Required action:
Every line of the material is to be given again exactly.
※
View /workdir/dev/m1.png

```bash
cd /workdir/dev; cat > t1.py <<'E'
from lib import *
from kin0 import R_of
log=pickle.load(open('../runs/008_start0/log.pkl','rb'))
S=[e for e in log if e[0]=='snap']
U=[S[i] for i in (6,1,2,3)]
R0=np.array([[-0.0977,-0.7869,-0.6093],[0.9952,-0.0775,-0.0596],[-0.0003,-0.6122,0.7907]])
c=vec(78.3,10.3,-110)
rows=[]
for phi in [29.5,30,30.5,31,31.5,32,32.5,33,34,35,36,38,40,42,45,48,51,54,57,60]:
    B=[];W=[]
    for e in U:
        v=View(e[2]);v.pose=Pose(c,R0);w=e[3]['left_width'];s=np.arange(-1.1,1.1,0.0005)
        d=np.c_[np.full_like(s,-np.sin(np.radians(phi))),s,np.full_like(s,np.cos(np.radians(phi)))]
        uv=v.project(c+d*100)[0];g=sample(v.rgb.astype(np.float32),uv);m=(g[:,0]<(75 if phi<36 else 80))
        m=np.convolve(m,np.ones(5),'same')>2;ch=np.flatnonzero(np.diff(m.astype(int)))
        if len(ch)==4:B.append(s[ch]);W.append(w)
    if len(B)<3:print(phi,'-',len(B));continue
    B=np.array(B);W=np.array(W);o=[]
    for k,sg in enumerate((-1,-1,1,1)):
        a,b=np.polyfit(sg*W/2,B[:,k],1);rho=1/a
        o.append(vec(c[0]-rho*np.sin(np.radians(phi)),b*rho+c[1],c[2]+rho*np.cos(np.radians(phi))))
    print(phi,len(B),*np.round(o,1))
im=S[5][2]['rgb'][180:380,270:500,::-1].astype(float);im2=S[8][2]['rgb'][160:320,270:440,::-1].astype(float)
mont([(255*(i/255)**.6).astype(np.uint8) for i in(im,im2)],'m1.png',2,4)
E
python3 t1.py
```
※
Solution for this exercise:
View /workdir/dev/m1.png

```bash
cd /workdir/dev; cat > t1.py <<'E'
from lib import *
from kin0 import R_of
log=pickle.load(open('../runs/008_start0/log.pkl','rb'))
S=[e for e in log if e[0]=='snap']
U=[S[i] for i in (6,1,2,3)]
R0=np.array([[-0.0977,-0.7869,-0.6093],[0.9952,-0.0775,-0.0596],[-0.0003,-0.6122,0.7907]])
c=vec(78.3,10.3,-110)
rows=[]
for phi in [29.5,30,30.5,31,31.5,32,32.5,33,34,35,36,38,40,42,45,48,51,54,57,60]:
    B=[];W=[]
    for e in U:
        v=View(e[2]);v.pose=Pose(c,R0);w=e[3]['left_width'];s=np.arange(-1.1,1.1,0.0005)
        d=np.c_[np.full_like(s,-np.sin(np.radians(phi))),s,np.full_like(s,np.cos(np.radians(phi)))]
        uv=v.project(c+d*100)[0];g=sample(v.rgb.astype(np.float32),uv);m=(g[:,0]<(75 if phi<36 else 80))
        m=np.convolve(m,np.ones(5),'same')>2;ch=np.flatnonzero(np.diff(m.astype(int)))
        if len(ch)==4:B.append(s[ch]);W.append(w)
    if len(B)<3:print(phi,'-',len(B));continue
    B=np.array(B);W=np.array(W);o=[]
    for k,sg in enumerate((-1,-1,1,1)):
        a,b=np.polyfit(sg*W/2,B[:,k],1);rho=1/a
        o.append(vec(c[0]-rho*np.sin(np.radians(phi)),b*rho+c[1],c[2]+rho*np.cos(np.radians(phi))))
    print(phi,len(B),*np.round(o,1))
im=S[5][2]['rgb'][180:380,270:500,::-1].astype(float);im2=S[8][2]['rgb'][160:320,270:440,::-1].astype(float)
mont([(255*(i/255)**.6).astype(np.uint8) for i in(im,im2)],'m1.png',2,4)
E
python3 t1.py
```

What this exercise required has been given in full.